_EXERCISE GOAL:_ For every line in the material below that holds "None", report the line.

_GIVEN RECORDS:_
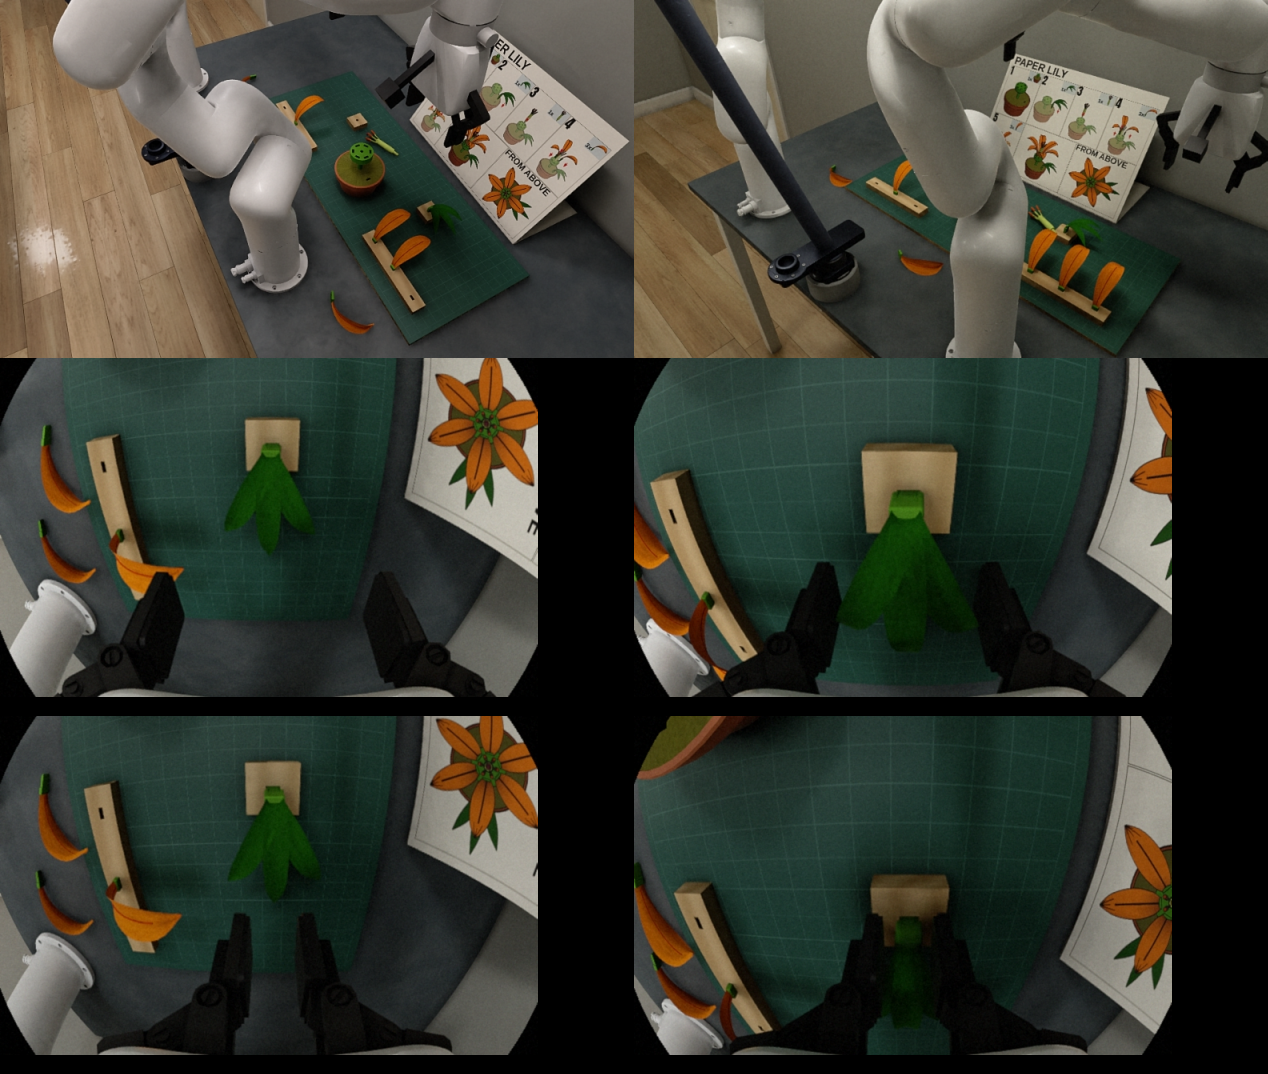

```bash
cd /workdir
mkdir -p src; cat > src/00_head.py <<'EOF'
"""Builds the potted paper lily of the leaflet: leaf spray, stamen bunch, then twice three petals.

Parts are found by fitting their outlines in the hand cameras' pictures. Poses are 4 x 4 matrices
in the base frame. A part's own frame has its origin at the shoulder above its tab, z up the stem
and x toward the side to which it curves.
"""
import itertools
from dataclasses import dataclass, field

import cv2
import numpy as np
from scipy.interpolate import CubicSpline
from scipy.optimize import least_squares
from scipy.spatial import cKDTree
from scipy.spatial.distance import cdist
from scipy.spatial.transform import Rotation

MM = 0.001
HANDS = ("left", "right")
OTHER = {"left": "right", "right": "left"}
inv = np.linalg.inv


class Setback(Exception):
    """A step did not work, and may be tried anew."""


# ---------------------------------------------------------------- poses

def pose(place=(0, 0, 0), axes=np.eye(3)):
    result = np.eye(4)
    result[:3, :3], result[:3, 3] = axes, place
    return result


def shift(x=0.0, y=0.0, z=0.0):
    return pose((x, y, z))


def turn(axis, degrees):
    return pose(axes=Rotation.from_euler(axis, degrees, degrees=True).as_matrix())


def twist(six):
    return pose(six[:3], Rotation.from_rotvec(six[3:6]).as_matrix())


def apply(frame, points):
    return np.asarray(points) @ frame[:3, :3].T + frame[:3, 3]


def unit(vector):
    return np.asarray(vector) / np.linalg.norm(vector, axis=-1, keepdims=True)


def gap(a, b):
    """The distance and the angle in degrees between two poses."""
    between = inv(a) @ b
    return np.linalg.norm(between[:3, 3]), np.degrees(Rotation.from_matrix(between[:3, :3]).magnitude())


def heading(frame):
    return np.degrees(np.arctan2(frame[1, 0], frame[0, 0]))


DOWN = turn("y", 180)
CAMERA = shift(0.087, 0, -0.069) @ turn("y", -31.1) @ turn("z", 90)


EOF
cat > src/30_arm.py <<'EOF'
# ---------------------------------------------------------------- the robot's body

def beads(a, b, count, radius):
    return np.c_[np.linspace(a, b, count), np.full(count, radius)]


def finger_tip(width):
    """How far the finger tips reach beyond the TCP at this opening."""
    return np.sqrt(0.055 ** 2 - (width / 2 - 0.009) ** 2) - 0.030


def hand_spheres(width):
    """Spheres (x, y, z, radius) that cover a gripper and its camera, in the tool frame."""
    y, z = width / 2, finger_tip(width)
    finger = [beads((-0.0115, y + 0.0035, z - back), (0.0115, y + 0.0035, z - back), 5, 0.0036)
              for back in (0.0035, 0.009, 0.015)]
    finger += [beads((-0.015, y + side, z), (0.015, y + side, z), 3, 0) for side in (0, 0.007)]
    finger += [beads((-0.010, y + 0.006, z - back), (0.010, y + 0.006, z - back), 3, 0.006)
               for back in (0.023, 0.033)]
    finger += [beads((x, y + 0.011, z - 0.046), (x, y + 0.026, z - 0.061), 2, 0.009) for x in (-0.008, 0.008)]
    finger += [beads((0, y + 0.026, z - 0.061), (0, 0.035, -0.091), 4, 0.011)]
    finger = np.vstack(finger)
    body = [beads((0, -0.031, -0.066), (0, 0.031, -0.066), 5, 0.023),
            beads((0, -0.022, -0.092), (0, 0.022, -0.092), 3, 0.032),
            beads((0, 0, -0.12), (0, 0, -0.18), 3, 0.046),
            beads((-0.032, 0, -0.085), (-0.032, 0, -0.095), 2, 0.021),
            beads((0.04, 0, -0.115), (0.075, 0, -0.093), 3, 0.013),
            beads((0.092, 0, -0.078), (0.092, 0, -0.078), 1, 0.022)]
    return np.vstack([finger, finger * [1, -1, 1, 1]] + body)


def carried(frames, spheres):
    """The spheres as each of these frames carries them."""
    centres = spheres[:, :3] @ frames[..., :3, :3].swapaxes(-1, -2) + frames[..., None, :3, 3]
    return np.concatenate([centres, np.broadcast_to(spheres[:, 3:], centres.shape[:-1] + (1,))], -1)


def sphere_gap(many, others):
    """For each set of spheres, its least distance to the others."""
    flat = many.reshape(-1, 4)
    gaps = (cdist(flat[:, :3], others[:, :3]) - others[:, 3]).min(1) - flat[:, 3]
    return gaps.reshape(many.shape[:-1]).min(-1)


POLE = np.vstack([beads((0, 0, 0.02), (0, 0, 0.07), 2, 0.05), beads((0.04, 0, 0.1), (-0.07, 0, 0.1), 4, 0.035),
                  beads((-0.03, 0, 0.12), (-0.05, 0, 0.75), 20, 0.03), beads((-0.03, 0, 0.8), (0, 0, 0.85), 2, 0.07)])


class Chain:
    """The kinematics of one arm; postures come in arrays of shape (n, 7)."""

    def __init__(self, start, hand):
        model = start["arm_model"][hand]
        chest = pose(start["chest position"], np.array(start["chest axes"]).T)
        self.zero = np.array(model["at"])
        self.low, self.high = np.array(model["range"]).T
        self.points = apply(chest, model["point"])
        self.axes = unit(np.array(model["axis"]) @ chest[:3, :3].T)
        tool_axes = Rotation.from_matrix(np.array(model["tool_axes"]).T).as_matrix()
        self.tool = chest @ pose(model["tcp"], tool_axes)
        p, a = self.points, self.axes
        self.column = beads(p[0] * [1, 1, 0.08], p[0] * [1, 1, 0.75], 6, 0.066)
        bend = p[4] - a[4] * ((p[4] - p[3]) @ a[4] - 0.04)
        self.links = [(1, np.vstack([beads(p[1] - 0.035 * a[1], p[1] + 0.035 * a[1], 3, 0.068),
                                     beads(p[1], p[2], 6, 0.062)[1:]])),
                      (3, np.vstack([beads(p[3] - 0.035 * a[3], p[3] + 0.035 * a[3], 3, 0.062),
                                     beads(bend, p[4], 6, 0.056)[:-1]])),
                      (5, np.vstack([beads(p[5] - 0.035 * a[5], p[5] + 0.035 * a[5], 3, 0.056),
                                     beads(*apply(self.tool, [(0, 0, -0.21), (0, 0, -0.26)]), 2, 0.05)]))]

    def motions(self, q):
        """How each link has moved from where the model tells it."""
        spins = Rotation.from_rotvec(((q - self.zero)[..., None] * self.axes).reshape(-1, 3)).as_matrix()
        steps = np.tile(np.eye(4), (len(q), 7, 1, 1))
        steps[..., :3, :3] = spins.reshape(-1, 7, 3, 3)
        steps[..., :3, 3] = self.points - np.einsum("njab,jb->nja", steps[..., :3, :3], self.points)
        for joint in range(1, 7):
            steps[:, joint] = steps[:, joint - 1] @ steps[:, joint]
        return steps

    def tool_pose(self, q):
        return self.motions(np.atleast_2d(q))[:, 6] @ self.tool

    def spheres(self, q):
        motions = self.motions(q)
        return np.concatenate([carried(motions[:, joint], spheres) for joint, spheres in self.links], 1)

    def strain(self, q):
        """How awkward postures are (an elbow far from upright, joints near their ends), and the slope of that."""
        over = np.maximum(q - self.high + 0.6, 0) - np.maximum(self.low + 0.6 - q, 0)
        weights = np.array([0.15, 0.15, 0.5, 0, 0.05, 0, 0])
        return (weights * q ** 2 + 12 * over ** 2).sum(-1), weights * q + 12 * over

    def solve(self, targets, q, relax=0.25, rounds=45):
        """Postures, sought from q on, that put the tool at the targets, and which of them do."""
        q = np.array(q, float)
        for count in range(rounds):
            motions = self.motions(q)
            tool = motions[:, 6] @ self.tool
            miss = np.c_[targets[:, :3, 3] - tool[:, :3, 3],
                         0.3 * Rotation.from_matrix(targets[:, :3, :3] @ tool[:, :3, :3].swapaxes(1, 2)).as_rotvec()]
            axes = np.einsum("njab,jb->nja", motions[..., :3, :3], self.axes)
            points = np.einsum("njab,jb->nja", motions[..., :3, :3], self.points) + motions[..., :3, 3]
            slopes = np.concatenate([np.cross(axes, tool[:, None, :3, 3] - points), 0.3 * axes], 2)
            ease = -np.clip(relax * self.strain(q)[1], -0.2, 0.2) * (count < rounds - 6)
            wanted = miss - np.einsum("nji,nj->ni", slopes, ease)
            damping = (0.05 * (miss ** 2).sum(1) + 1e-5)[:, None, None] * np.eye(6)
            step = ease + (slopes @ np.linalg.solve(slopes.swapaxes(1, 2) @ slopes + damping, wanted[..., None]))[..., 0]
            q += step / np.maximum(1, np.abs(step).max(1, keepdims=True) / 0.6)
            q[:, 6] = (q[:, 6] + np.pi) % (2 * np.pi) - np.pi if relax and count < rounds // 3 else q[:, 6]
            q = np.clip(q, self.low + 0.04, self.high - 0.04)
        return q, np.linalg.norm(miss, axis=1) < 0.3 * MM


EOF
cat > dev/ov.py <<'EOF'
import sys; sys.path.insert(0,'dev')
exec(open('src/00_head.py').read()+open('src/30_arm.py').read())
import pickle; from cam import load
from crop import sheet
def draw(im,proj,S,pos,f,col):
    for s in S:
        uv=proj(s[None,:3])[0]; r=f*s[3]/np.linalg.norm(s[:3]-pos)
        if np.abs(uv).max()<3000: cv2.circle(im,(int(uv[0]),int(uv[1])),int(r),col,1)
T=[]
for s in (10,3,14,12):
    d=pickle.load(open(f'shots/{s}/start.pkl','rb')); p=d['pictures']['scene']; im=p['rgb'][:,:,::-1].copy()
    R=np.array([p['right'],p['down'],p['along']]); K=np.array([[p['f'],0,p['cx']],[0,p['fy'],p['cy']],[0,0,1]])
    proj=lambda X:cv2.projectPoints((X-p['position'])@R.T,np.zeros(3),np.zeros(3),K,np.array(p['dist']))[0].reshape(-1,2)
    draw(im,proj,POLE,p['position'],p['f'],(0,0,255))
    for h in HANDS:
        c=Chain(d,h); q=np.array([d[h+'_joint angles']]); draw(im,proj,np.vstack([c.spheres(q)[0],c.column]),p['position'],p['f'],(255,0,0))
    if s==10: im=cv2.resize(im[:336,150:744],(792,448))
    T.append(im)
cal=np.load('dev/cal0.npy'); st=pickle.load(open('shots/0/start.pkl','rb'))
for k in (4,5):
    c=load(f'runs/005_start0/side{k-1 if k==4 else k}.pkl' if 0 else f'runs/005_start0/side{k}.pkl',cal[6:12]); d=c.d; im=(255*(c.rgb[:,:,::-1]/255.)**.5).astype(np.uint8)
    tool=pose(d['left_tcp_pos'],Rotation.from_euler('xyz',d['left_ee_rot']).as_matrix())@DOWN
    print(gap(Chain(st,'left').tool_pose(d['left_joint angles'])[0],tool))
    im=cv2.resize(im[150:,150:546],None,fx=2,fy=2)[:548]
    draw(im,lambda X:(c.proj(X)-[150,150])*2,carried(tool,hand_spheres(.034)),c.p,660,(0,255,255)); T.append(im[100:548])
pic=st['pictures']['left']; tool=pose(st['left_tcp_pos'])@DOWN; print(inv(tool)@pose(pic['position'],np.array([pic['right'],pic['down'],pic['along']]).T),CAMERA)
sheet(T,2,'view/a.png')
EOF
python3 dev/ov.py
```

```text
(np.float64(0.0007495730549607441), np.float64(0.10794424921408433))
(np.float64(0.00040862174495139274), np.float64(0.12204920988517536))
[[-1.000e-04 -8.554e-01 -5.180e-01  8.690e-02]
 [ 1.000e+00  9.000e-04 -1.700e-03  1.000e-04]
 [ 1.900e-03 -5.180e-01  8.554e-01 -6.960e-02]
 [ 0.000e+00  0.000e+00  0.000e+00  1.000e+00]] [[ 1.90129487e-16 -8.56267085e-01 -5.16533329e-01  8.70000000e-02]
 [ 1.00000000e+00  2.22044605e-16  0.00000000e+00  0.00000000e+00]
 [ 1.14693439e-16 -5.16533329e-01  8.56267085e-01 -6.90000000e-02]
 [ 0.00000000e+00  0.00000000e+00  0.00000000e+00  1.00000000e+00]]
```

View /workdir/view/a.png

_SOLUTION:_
    centres = spheres[:, :3] @ frames[..., :3, :3].swapaxes(-1, -2) + frames[..., None, :3, 3]
        spins = Rotation.from_rotvec(((q - self.zero)[..., None] * self.axes).reshape(-1, 3)).as_matrix()
            slopes = np.concatenate([np.cross(axes, tool[:, None, :3, 3] - points), 0.3 * axes], 2)
            damping = (0.05 * (miss ** 2).sum(1) + 1e-5)[:, None, None] * np.eye(6)
            step = ease + (slopes @ np.linalg.solve(slopes.swapaxes(1, 2) @ slopes + damping, wanted[..., None]))[..., 0]
        uv=proj(s[None,:3])[0]; r=f*s[3]/np.linalg.norm(s[:3]-pos)
    im=cv2.resize(im[150:,150:546],None,fx=2,fy=2)[:548]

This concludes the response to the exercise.